FIELD OF THE INVENTION
The present invention relates to an aqueous acidic phosphate coating composition containing a stable accelerator; to a concentrate for preparing such compositions; to a process for forming a zinc phosphate coating on a metal substrate.
BACKGROUND OF THE INVENTION
It has long been known that the formation of a zinc phosphate coating also known as a zinc phosphate conversion coating on a metal substrate is beneficial in providing corrosion resistance and also in enhancing the adherence of paint to the coated metal substrate. Zinc phosphate coatings are especially useful on substrates which comprise more than one metal, such as automobile bodies or parts, which typically include steel, zinc coated steel, aluminum, zinc and their alloys. The zinc phosphate coatings may be applied to the metal substrate by dipping the metal substrate in the zinc phosphate coating composition, spraying the composition onto the metal substrate, or using various combinations of dipping and spraying.
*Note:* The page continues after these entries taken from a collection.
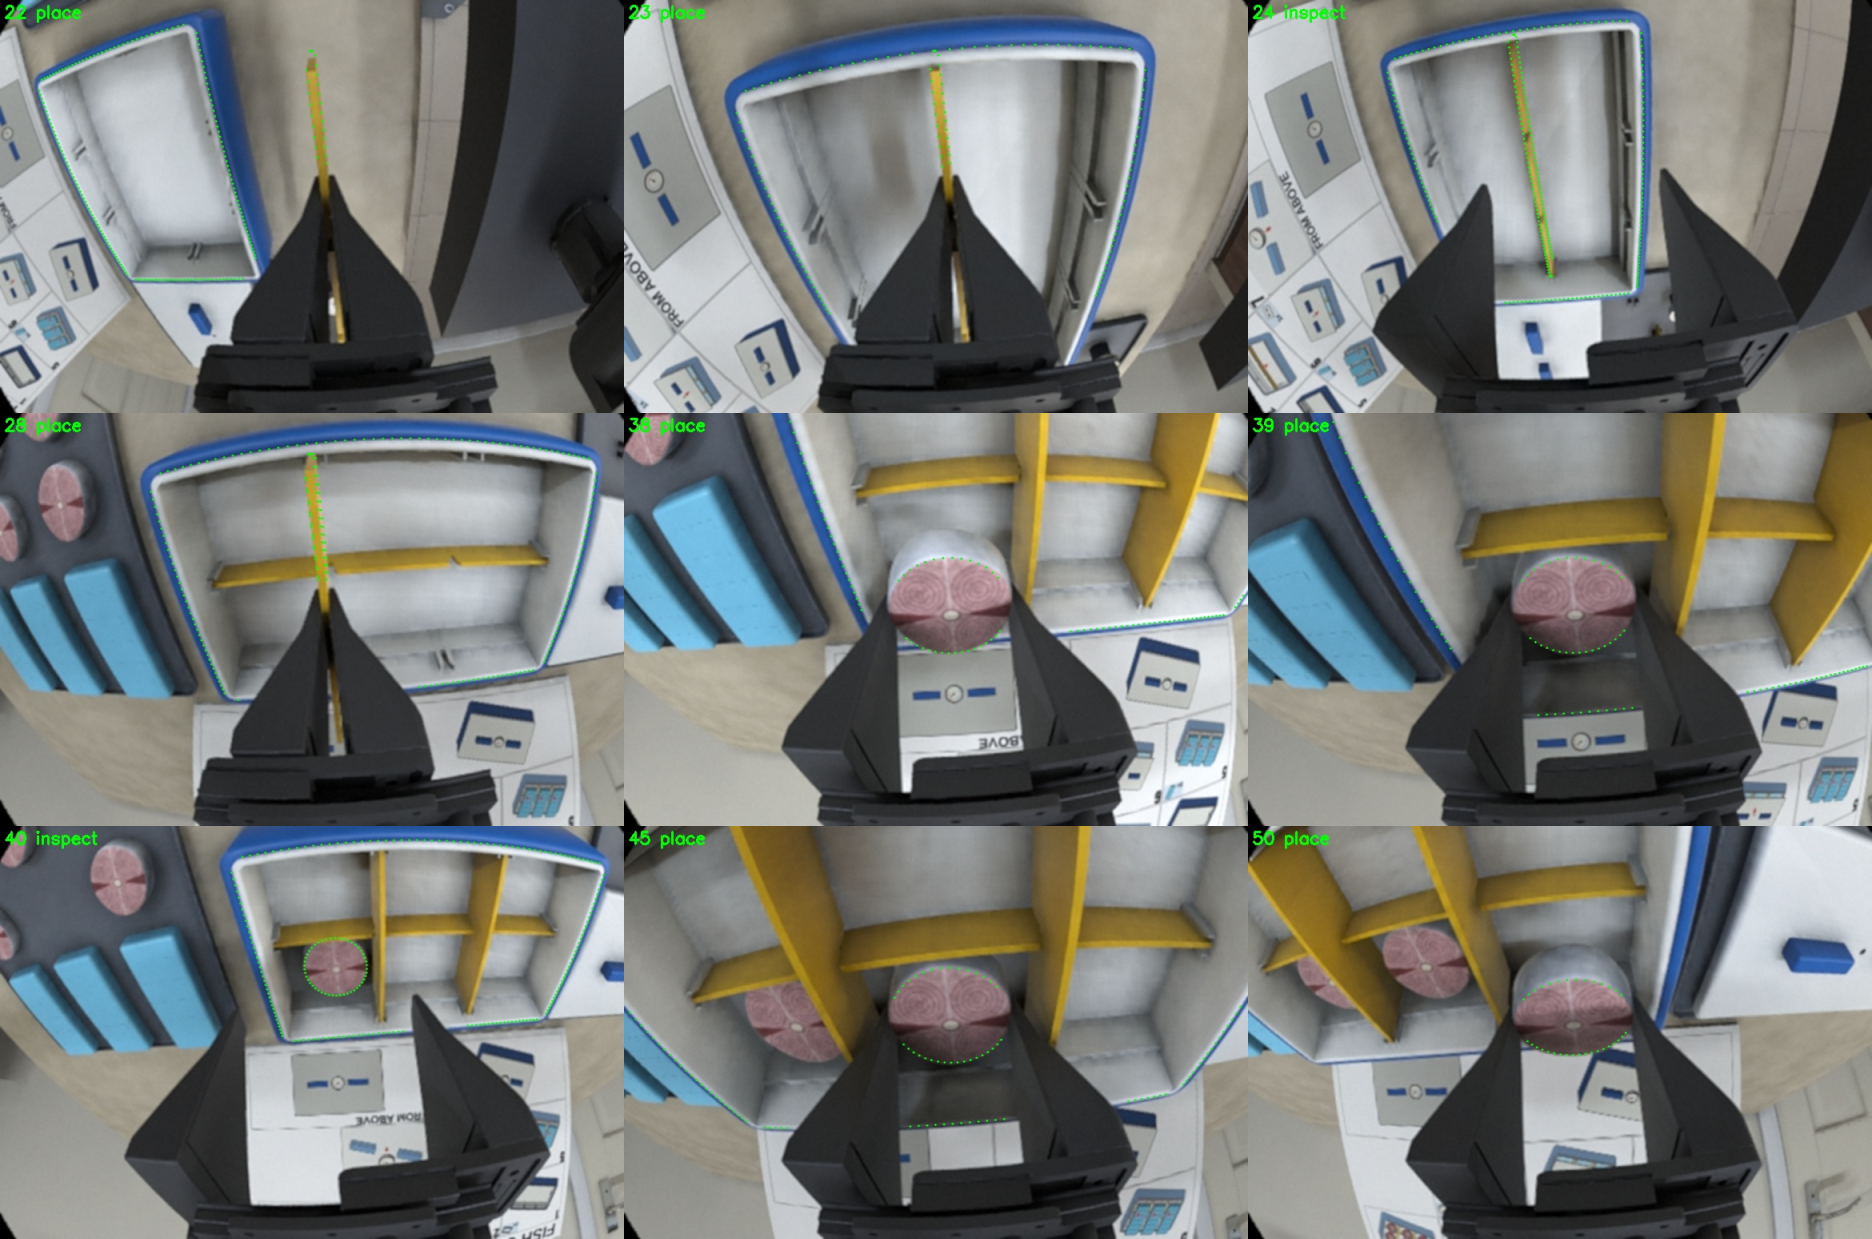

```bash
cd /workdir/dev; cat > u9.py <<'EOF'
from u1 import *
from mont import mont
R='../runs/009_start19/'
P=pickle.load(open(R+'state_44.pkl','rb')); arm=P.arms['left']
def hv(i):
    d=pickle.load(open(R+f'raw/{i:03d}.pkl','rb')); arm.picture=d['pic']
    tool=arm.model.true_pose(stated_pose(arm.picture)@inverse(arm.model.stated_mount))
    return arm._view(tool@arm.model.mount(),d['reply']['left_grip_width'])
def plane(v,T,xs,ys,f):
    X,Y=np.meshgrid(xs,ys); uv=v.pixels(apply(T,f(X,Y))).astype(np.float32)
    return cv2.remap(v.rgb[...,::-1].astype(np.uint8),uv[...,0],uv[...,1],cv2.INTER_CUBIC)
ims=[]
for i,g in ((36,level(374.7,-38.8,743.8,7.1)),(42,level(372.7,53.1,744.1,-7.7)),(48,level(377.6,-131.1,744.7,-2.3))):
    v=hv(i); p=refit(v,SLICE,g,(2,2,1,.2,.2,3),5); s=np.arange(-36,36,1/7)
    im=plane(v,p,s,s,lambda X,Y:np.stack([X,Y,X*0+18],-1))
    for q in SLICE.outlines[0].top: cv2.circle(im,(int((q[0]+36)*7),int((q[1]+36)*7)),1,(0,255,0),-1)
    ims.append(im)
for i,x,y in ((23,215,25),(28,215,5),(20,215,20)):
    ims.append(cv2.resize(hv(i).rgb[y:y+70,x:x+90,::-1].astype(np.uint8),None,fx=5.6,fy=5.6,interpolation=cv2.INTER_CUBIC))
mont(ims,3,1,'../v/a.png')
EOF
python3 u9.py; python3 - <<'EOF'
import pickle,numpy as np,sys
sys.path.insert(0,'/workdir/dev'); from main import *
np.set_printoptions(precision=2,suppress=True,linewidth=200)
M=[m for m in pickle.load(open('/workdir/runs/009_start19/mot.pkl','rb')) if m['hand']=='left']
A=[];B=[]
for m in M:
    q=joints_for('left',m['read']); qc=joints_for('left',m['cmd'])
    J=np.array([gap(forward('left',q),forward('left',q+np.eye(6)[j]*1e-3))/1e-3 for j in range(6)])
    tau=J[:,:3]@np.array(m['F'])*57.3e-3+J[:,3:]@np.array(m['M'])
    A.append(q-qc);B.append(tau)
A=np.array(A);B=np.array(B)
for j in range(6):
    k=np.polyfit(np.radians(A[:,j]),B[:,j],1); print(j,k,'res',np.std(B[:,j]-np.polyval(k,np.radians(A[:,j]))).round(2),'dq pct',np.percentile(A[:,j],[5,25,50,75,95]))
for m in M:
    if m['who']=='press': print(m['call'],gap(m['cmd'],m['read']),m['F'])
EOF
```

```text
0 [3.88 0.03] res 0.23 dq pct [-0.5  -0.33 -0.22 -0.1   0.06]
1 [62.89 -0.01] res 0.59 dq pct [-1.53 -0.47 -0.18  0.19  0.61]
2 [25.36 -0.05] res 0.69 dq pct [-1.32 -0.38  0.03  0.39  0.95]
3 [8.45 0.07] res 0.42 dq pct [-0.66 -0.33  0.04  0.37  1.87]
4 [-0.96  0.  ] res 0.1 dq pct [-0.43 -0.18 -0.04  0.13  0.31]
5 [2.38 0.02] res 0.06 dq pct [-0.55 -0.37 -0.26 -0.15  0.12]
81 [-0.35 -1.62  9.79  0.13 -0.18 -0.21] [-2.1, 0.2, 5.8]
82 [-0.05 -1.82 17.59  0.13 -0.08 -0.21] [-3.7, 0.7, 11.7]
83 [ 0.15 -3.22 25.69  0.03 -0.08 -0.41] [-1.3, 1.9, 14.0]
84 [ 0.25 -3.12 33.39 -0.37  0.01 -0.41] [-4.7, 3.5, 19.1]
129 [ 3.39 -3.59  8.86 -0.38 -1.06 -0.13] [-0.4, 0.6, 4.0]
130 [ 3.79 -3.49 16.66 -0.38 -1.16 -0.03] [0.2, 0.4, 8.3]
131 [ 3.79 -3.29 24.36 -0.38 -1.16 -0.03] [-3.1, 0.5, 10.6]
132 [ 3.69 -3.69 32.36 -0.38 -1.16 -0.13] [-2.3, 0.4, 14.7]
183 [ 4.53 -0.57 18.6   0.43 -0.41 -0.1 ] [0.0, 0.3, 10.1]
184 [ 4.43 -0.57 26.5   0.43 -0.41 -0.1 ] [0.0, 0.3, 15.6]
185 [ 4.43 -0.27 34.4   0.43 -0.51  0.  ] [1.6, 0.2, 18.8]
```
It is important that the coating be applied completely and evenly over the surface of the substrate and that the coating application not be time or labor intensive.
The zinc phosphate coating compositions are acidic and contain zinc ion and phosphate ion, as well as, additional ions, such as manganese ion, depending upon the particular application. In order to speed up the zinc phosphate coating application to metals, accelerators are often added to a zinc phosphate coating composition. A typical accdelerator is nitrite ions, provided by the addition of a nitrite ion source such as sodium nitrite, ammonium nitrite, or the like to the zinc phosphate coating composition. Nitrites, however, are not stable in the acidic environment of the zinc phosphate coating composition and decompose to nitrogen oxides which do not exhibit accelerating capability. Therefore, stable one-package coating compositions cannot be formulated; rather the nitrites must be added to the zinc phosphate coating composition shortly before use. Another disadvantage of the nitrite accelerator is that they provide by-products that cause waste treatment problems when the spent zinc phosphating solution is disposed. It would be desirable to have an accelerator which is stable in the acidic environment of the zinc phosphate coating composition and which is environmentally acceptable.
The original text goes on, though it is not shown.